EX-99.1 2 ex991.htm MAY 31, 2006 NEWS RELEASE May 31, 2006 News Release
EXHIBIT 99.1


FOR: FIRSTSERVICE CORPORATION
 
COMPANY CONTACTS:
 
 
Jay S. Hennick
Founder & CEO
 
 
D. Scott Patterson
President & COO
 
 
John B. Friedrichsen
Senior Vice President & CFO
 
  (416) 960-9500
 
       

FOR IMMEDIATE RELEASE


FIRSTSERVICE ANNOUNCES NORMAL COURSE ISSUER BID

TORONTO, CANADA, May 31, 2006 - FirstService Corporation (TSX: FSV; Nasdaq: FSRV) ("FirstService") announced today that the Toronto Stock Exchange (the "TSX") has accepted a notice filed by FirstService of its intention to make a normal course issuer bid (the "NCIB"). A similar notice has also been filed with the Ontario Securities Commission.

The notices provide that FirstService may, during the 12 month period commencing June 7, 2006 and ending June 6, 2007, purchase through the facilities of the TSX or Nasdaq National Market ("Nasdaq") for cancellation up to 2,650,000 subordinate voting shares in total, being approximately 10% of the "public float". Purchases of subordinate voting shares through Nasdaq will be made in the normal course and will not, during the 12 month period ending June 6, 2007 exceed, in the aggregate, 5% of the issued and outstanding subordinate voting shares of FirstService as at the commencement of the period. The price which FirstService will pay for any such shares will be the market price at the time of acquisition. The actual number of subordinate voting shares which may be purchased pursuant to the NCIB and the timing of any such purchases will be determined by senior management of FirstService.

As of May 26, 2006 there were 28,657,194 subordinate voting shares and 1,325,694 multiple voting shares of FirstService outstanding.

FirstService believes that its subordinate voting shares may from time to time trade in a price range that does not adequately reflect the value of such shares in relation to the business of
 

 
FirstService and its future business prospects. As a result, depending upon future price movements and other factors, FirstService believes that its outstanding subordinate voting shares may represent an attractive investment to FirstService. Furthermore, the purchases are expected to benefit all persons who continue to hold subordinate voting shares by increasing their equity interest in FirstService.

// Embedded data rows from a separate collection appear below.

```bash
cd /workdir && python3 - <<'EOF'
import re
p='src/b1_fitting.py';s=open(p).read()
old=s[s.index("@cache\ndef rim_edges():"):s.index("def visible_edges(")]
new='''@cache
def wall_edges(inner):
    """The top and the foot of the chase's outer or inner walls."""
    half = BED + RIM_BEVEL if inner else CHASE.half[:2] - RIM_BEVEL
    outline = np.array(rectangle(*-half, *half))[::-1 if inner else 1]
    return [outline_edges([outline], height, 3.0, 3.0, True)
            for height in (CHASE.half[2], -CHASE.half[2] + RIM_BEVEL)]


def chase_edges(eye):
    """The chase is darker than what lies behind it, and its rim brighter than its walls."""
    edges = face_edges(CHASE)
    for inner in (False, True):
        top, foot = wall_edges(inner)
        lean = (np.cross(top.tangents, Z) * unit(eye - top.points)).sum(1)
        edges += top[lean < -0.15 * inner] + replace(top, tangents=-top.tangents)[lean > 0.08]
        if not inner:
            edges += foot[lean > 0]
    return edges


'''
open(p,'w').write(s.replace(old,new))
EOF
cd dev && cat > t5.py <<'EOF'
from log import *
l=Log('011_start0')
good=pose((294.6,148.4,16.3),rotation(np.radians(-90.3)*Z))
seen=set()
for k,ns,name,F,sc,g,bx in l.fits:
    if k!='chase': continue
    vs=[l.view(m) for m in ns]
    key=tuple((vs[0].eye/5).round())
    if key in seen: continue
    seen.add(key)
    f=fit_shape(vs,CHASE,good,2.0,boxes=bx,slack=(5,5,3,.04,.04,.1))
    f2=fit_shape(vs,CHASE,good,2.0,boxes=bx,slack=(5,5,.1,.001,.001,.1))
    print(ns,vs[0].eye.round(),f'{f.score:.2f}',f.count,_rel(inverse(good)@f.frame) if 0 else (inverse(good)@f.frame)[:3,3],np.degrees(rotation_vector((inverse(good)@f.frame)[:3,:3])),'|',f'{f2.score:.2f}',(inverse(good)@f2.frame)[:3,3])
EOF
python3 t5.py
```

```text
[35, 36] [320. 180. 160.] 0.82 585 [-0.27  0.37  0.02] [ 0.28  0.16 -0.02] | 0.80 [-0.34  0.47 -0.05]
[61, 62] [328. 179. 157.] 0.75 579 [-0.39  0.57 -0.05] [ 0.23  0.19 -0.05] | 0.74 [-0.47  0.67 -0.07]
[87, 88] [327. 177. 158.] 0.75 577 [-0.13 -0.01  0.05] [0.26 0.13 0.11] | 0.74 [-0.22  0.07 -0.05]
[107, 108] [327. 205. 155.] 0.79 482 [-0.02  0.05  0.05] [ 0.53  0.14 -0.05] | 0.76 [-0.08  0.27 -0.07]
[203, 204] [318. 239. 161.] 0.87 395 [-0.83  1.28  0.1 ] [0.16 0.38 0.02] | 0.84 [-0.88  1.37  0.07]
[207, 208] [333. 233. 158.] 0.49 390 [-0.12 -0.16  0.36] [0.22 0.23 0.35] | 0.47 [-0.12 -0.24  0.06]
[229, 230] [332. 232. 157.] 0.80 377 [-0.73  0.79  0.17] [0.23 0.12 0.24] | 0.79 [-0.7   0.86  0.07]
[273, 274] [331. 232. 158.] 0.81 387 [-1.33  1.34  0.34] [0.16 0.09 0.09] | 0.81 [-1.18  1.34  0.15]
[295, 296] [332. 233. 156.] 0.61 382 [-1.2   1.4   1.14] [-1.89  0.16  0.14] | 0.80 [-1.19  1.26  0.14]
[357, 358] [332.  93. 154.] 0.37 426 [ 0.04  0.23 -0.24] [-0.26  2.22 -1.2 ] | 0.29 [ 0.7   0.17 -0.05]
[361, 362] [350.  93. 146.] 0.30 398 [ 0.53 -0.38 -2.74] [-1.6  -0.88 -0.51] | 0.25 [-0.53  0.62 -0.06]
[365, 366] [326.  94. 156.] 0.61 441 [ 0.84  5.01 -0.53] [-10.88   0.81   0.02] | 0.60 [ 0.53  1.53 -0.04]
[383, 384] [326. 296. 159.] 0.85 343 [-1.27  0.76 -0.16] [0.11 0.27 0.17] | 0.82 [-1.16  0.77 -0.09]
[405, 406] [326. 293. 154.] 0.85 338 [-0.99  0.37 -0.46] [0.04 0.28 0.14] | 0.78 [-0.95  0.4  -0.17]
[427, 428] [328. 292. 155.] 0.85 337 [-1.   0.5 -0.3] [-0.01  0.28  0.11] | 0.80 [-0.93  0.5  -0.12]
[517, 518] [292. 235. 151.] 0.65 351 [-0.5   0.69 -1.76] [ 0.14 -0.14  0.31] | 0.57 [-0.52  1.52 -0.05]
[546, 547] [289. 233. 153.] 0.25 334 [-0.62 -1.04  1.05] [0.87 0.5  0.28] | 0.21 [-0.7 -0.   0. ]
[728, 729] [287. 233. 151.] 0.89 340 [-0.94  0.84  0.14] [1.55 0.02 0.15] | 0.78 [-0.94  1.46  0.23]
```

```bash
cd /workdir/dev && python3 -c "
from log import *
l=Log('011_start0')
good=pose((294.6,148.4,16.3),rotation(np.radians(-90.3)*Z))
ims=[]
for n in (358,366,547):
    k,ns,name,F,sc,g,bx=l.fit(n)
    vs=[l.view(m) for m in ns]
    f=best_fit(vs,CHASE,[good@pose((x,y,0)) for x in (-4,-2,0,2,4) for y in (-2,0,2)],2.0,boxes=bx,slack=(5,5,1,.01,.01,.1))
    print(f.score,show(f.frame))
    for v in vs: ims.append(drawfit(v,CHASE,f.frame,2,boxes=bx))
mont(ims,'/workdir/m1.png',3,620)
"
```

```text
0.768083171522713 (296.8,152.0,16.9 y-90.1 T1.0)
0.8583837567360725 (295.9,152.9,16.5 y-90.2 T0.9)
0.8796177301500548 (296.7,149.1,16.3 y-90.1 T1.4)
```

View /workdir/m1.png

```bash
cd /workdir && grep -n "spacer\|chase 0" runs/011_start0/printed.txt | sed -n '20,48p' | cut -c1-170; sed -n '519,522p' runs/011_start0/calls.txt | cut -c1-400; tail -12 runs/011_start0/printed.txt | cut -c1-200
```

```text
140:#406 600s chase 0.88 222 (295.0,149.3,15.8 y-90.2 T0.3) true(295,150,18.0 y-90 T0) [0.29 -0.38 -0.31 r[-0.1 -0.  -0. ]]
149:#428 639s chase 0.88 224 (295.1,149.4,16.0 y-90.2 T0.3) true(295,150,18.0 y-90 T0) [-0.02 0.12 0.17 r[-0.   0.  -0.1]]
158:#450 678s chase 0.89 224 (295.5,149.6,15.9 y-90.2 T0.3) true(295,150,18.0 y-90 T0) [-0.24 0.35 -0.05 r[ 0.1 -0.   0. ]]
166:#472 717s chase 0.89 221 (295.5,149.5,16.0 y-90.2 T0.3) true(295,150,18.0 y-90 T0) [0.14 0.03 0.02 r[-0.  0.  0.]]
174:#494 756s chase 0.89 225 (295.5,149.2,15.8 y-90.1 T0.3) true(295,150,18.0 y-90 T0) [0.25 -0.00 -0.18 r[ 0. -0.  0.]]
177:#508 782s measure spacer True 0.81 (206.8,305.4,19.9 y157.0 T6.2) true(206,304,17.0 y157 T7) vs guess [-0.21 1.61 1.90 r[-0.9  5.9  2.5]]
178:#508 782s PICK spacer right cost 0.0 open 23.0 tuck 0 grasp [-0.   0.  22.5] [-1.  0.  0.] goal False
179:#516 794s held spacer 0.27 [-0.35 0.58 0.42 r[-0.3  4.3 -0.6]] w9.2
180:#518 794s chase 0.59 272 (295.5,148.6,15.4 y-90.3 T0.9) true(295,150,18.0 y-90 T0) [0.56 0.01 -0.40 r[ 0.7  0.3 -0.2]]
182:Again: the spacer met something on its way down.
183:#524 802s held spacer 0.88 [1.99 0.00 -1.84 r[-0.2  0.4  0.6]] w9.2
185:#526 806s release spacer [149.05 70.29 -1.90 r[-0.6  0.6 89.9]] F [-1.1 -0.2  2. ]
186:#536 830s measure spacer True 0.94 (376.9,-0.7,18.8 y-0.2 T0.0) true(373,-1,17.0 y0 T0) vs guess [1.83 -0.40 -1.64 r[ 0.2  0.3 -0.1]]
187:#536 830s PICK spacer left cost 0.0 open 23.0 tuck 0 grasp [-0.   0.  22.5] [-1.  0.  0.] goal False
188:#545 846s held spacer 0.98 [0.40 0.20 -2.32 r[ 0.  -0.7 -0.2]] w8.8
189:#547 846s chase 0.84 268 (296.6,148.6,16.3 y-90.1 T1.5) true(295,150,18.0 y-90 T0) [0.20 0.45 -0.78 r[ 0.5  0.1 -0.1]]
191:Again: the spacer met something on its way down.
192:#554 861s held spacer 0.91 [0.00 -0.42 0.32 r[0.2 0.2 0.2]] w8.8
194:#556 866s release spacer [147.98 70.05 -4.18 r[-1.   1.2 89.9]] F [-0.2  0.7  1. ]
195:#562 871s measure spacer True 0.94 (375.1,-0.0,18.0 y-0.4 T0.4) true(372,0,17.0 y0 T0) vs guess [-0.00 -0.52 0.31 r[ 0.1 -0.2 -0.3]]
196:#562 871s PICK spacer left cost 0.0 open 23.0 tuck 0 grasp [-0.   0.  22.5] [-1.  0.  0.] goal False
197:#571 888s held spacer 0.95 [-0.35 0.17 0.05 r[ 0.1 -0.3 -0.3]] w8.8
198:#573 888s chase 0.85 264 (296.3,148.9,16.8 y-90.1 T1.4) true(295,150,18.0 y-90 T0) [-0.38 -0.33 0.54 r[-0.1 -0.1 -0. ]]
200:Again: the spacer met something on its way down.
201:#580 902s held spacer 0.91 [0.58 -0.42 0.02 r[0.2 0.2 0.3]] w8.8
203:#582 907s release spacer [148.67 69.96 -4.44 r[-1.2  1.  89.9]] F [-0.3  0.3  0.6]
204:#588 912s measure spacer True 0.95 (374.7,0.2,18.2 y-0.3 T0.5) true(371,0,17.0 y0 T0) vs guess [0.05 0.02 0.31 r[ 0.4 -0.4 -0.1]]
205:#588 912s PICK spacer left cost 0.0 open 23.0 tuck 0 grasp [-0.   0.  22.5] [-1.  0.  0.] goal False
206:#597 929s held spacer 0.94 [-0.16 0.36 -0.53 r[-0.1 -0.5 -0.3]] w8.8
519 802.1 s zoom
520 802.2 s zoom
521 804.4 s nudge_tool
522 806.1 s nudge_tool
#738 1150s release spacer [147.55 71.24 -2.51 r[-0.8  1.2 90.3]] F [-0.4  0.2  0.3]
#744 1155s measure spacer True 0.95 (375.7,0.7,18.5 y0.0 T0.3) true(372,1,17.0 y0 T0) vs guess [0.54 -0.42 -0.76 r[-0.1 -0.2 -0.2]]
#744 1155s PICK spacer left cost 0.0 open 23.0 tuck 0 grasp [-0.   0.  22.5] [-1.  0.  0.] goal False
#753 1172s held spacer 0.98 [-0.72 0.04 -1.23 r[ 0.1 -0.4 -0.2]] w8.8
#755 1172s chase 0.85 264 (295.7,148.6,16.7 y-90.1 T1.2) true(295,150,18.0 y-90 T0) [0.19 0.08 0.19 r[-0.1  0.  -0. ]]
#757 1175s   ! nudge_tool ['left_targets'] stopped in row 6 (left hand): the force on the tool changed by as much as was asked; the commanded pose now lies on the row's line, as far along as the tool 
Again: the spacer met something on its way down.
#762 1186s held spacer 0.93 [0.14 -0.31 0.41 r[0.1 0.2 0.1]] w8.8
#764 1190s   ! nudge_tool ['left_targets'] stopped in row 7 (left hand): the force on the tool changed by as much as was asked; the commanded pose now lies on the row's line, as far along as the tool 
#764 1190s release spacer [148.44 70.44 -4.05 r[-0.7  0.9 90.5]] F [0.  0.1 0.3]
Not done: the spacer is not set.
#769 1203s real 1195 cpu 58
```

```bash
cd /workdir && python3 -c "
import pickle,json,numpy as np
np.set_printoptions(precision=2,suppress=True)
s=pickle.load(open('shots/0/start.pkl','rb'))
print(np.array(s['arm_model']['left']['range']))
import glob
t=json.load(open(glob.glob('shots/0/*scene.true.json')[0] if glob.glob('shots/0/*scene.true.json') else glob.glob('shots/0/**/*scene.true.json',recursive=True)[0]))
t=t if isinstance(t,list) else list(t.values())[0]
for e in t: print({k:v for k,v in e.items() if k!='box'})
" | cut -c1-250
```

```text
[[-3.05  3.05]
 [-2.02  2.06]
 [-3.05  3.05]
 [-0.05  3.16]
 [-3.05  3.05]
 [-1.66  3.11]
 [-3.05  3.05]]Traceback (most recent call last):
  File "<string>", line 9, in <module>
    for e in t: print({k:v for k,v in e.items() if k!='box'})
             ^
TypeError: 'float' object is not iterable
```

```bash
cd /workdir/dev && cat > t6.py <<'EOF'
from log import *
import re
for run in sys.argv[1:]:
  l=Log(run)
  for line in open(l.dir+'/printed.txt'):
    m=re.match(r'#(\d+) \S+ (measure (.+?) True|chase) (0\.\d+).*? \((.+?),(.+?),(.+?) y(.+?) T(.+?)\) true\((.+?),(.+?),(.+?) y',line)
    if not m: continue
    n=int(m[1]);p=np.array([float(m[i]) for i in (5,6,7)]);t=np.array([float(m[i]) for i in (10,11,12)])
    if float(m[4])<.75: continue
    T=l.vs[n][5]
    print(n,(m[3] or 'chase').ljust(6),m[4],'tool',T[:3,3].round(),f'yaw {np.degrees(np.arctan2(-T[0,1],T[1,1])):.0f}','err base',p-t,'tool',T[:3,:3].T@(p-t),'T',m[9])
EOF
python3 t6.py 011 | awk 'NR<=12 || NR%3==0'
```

During the preceding twelve month period ended May 26, 2006, FirstService purchased for cancellation an aggregate of 704,550 subordinate voting shares at an average price of US$24.01 per share through the facilities of the TSX and Nasdaq.

ABOUT FIRSTSERVICE

FirstService is a leader in the rapidly growing service sector, providing services in the following areas: commercial real estate services; residential property management; integrated security services; and property improvement services. Market-leading brands include Colliers International in commercial real estate; The Continental Group in residential property management; Intercon Security and Security Services & Technologies in integrated security services; and California Closets, Paul Davis Restoration, Pillar to Post Home Inspections and CertaPro Painters in property improvement.

FirstService is a diversified property service company with over US$1 billion in annualized revenues and more than 12,000 employees worldwide. More information about FirstService is available at www.firstservice.com.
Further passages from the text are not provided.